In 2011 Warner Brothers has finally released a series of Lon Chaney films on DVD. Of these, the 1925 Unholy Three, directed by Tod Browning, is of considerable interest. The Tod Browning/Lon Chaney collaborations, The Unknown (1927) and the photo still reconstruction of the legendary, lost London After Midnight (1927) were released  a few years ago on a box set highlighting the actor. Before that, Kino previously released the first two films Browning made with Chaney, The Wicked Darling (1919) and Outside the Law (1920). Their The Big City (1928)  also seems to be forever lost, which leaves four neglected films; Where East is East (1929), West of Zanzibar (1928), The Road to Mandalay (1926 in truncated and badly deteriorated form), and The BlackBird (1926).  Hopefully, the release of The Unholy Three is a sign that the studio will release the remaining films of  the strangest collaboration between director and actor in cinema history.
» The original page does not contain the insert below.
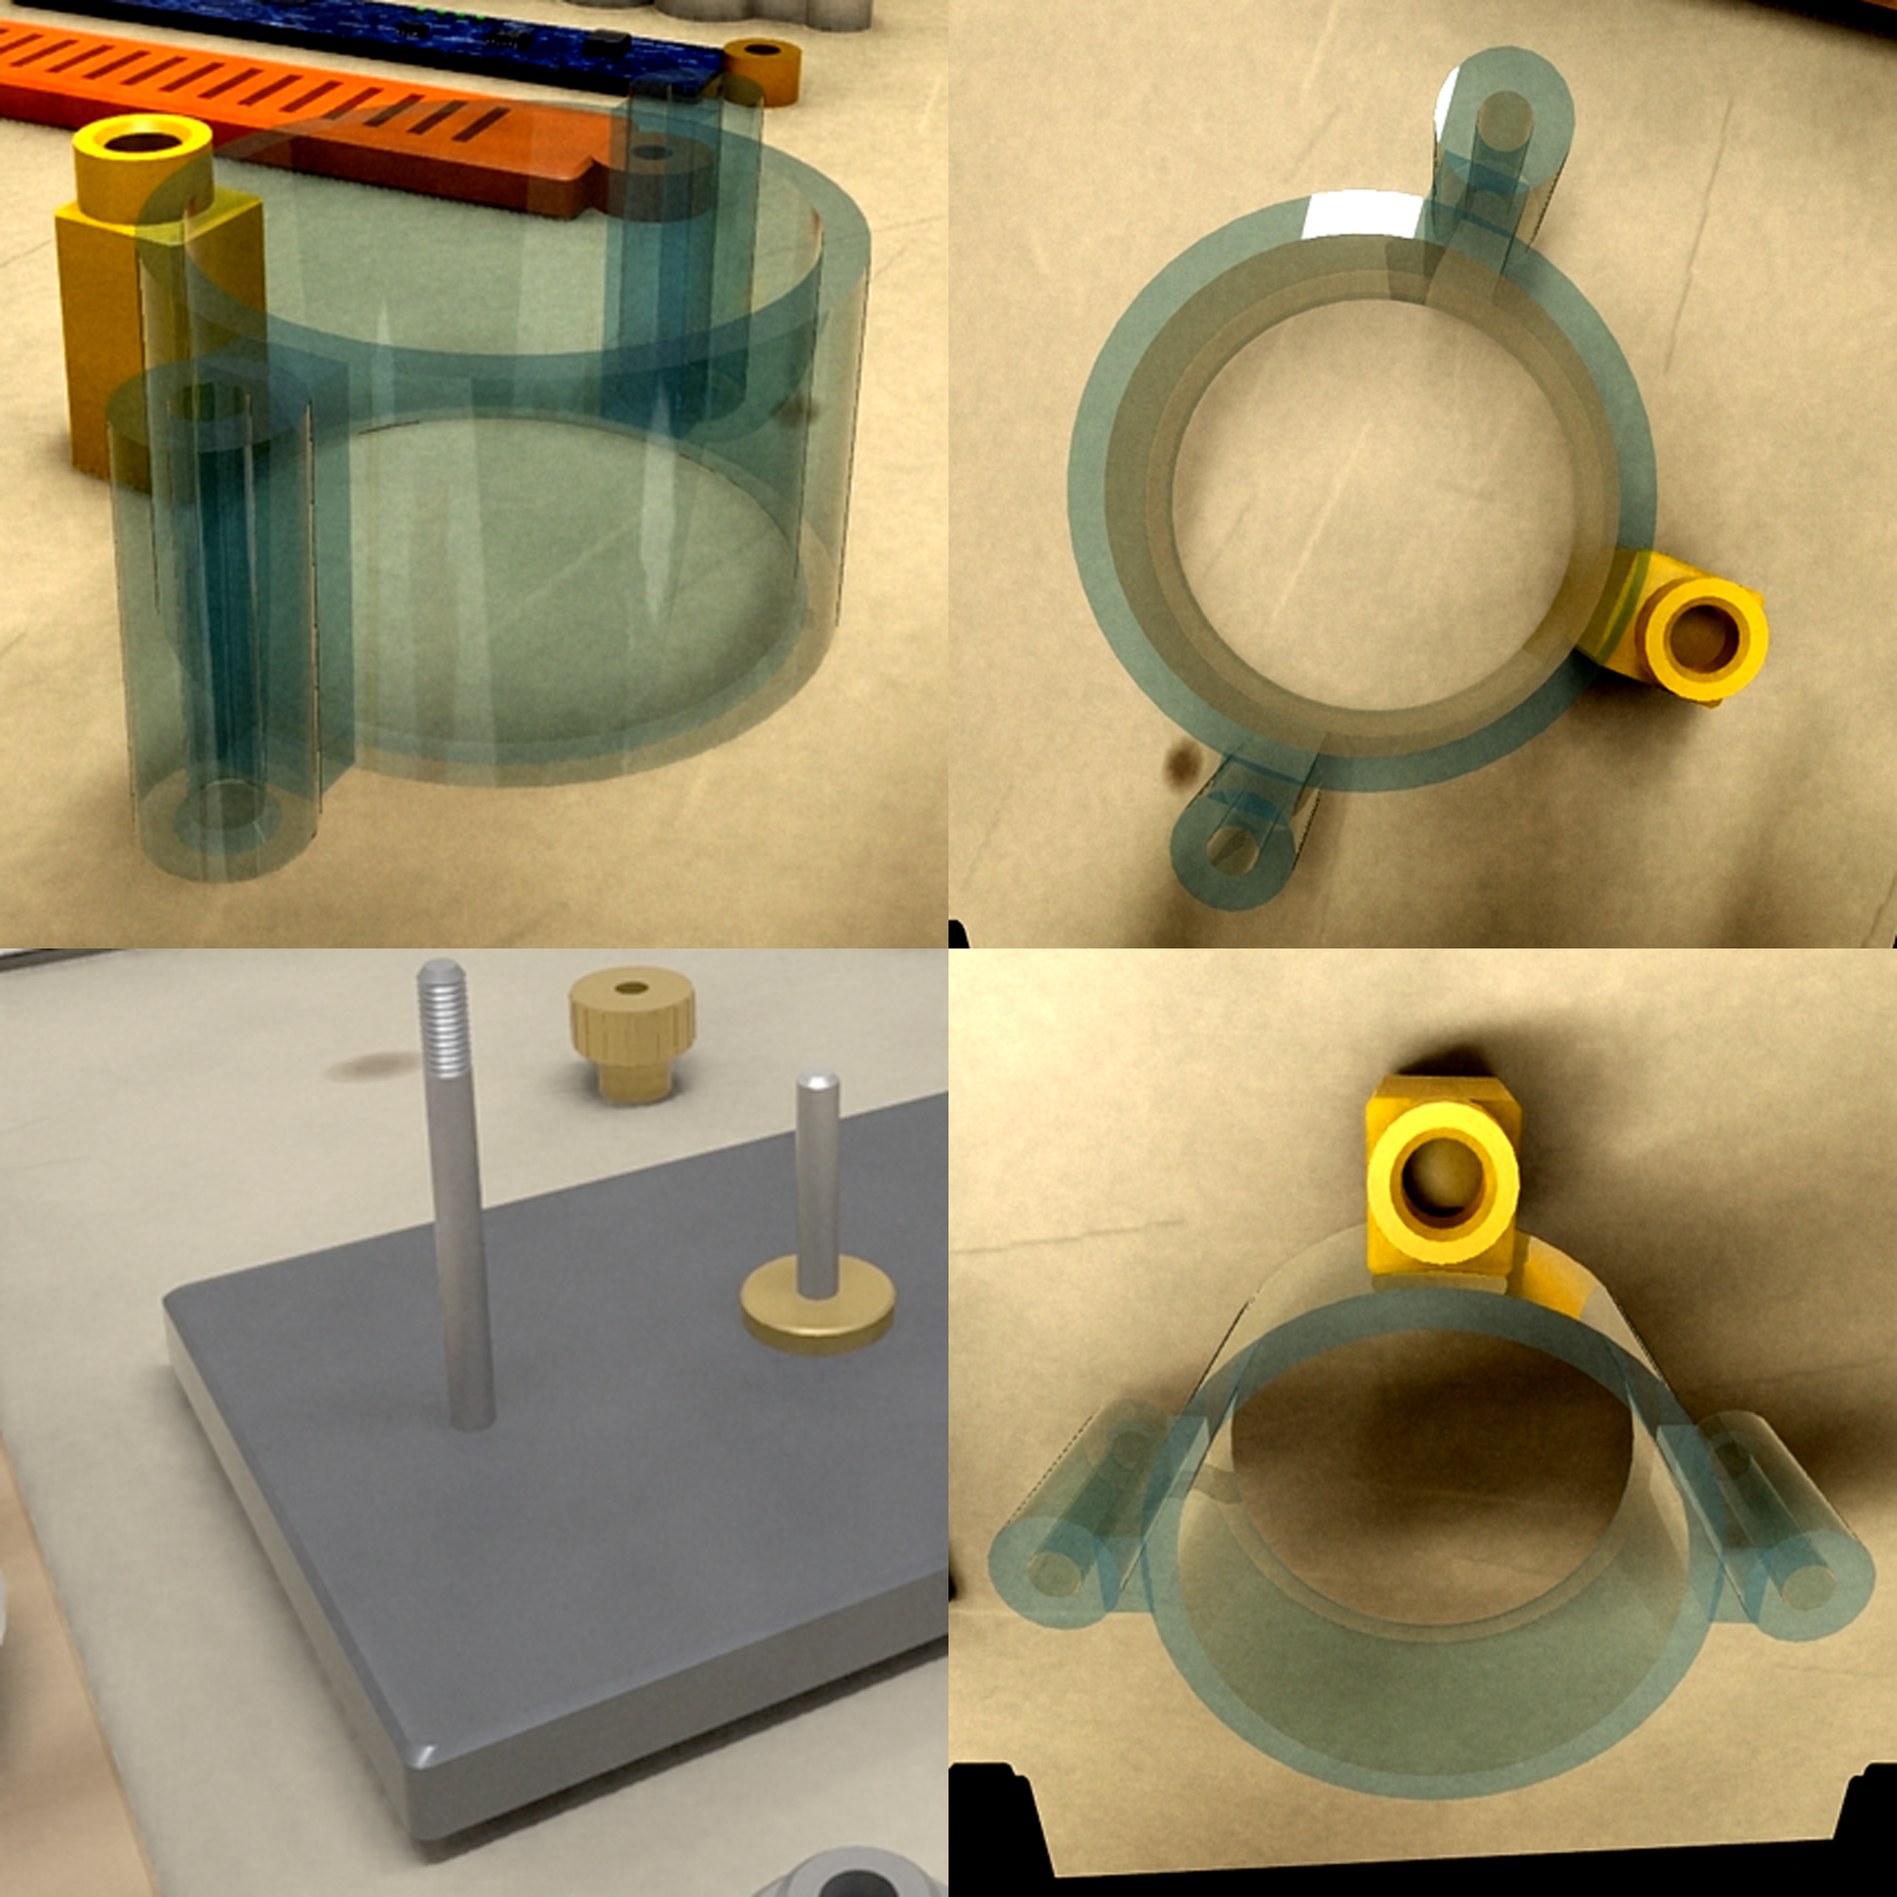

Tod Browning The Unholy Three Poster

Among the new Lon Chaney DVD releases is the 1930 sound remake of The Unholy Three with Jack Conway directing Chaney and a mostly different cast. The only interest with the latter film is the novelty of hearing Chaney’s voice.  As in the silent film, the actor took on various disguises, this time allowing 1930 audiences to potentially envision the famed “Man of a Thousand Faces” as, additionally,  the “Man of a Thousand Voices.”  It was not to be. Chaney died shortly after filming and the resulting one and only film to feature the actor’s voice does not bear that potential out.   Chaney, dying of throat cancer, is horse throughout the film. To make matters worse, actor Harry Earles was far more magnetic and compelling in the silent film art form.His thick, German accented voice in the sound remake is an epic distraction.